CompTIA: The Security Bell Tolls for End Users
Information security solutions are getting more and more sophisticated, even as attackers continue to send out the same old viruses and worms. So why are breaches of enterprises’ IT systems still such a problem? The answer is simple: human error. According to CompTIA’s fourth-annual IT Security in the Workforce survey, almost 60 percent of successful attacks on respondents’ organizations during the past year could be attributed to gaffes by end users.
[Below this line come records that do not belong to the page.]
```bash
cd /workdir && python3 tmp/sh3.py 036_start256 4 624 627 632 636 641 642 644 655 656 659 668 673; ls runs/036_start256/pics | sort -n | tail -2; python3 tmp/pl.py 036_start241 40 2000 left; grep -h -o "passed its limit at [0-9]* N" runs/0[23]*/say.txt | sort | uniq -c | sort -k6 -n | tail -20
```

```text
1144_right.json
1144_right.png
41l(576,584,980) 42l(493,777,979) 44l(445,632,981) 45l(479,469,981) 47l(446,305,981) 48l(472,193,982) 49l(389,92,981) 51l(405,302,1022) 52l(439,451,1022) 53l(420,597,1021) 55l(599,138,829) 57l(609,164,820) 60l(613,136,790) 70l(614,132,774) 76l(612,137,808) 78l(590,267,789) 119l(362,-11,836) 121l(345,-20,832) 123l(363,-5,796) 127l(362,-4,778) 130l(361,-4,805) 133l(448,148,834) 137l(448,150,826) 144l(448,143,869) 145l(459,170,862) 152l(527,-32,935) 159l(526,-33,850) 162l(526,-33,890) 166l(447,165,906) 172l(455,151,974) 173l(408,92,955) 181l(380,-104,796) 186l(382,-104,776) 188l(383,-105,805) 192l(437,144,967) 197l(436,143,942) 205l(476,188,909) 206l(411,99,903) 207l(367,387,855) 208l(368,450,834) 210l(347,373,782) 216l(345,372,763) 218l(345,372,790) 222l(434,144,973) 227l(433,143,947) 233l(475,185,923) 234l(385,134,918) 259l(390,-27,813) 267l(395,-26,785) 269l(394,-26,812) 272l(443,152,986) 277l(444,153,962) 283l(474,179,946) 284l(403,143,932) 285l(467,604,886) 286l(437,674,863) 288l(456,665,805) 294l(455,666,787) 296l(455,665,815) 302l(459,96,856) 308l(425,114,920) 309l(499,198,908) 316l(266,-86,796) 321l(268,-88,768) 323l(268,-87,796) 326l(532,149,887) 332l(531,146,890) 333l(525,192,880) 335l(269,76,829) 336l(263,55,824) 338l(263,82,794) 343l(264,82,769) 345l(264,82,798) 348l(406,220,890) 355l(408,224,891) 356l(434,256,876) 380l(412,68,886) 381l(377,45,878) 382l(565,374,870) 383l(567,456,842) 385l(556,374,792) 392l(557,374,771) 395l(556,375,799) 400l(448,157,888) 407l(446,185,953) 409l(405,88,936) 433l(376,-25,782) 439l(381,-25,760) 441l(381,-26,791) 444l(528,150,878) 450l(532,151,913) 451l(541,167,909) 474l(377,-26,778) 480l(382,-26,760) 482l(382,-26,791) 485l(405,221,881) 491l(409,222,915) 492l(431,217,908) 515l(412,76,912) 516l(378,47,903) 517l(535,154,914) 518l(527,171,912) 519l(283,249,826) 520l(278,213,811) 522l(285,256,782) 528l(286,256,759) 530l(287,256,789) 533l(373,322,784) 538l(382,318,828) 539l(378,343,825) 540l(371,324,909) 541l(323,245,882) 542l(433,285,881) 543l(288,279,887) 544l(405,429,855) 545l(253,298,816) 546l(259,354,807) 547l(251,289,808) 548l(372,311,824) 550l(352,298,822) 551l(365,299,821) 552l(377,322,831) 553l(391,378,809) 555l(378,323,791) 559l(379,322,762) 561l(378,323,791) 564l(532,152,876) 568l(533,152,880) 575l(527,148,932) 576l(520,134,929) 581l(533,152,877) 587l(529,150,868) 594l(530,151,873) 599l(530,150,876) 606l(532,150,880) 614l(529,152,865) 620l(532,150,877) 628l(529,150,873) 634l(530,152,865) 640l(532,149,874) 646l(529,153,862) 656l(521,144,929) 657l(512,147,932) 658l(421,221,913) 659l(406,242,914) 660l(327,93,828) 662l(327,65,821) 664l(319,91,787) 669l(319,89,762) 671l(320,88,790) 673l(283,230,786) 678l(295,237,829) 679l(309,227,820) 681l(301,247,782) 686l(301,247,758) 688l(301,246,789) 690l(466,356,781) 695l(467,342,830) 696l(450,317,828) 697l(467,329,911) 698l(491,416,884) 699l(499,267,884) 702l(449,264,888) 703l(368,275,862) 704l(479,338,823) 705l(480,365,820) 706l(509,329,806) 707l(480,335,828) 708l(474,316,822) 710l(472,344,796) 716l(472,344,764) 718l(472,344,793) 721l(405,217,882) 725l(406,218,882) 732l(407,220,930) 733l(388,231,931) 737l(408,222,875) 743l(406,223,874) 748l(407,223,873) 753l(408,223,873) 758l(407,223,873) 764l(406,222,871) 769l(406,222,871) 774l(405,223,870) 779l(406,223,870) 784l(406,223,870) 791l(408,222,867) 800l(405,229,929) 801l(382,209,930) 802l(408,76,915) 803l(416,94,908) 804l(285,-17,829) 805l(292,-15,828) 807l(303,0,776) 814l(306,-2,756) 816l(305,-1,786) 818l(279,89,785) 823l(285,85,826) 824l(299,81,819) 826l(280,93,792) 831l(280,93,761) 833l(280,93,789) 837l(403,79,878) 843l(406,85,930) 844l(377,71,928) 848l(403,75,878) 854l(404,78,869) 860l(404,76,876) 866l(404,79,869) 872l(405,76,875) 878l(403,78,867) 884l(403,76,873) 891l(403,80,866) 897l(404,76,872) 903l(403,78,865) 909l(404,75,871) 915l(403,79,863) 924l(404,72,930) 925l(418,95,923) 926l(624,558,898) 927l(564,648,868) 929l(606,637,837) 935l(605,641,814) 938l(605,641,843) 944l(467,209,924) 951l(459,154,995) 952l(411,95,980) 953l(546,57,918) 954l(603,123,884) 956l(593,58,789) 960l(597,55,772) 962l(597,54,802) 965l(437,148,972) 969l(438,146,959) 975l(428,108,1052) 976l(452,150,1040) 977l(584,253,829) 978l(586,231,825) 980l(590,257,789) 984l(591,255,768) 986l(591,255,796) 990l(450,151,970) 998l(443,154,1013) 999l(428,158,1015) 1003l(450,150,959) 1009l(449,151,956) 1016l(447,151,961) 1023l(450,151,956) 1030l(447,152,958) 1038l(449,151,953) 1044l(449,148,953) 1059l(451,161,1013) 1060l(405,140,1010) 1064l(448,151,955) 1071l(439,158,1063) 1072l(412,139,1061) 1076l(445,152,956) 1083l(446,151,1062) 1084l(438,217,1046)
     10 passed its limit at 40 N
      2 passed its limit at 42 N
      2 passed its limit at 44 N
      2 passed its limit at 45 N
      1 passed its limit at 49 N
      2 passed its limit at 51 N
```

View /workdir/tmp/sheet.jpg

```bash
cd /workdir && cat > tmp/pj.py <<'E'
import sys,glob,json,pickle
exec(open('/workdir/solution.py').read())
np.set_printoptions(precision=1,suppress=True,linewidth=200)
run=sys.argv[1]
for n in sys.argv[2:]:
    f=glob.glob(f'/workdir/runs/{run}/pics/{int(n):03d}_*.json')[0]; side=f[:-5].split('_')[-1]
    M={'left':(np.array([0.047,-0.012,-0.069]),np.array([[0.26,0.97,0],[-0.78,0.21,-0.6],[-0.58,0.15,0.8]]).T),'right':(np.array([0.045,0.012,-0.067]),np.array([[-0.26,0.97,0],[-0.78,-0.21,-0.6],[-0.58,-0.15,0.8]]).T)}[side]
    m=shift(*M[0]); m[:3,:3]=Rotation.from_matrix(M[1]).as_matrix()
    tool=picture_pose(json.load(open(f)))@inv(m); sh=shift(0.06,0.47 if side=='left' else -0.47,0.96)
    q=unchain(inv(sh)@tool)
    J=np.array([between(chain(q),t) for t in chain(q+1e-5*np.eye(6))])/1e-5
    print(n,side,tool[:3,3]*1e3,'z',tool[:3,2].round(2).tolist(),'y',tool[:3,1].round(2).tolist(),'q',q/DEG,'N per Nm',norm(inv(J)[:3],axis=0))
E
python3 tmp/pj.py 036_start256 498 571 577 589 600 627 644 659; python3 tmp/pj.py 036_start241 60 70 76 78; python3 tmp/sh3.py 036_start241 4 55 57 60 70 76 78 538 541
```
This is actually nothing new, said Brian McCarthy, CompTIA’s chief operating officer. While security techniques have appreciably improved over the past few years, end user awareness of cyber threats has hardly budged. “There’s been no progress,” he said. “There’s been progress over the past three years in addressing technology-related topics like authentication. In 2003, user-authentication practices were a security issue for roughly 45 percent of the constituency we surveyed. By 2005, it had become 25 percent. But lack of user awareness over those three years was 62.5 percent in 2003, and it’s 58 percent in 2005.
“Security as an issue has been around now for about three-plus years—really, post Sept. 11th,” he added. “As we’ve gotten better at it, there’s really been a tendency not to focus on it holistically as much anymore. Now we’re being asked to focus on CRM solutions, ERP solutions or something that creates greater efficiency for the company. As IT departments are being challenged to do more with less, one thing that’s not happening is the IT security issue moving from the IT department to the overall corporate culture.”
That’s precisely the problem, McCarthy explained. Information security is no longer just an IT matter. Really, IT security pros have done everything they’ve been asked to do and then some. The issue is now one of educating end users on security principles so they don’t make these mistakes in the first place. This should be included in employee orientation programs, which rests squarely on the shoulders of the human resources department.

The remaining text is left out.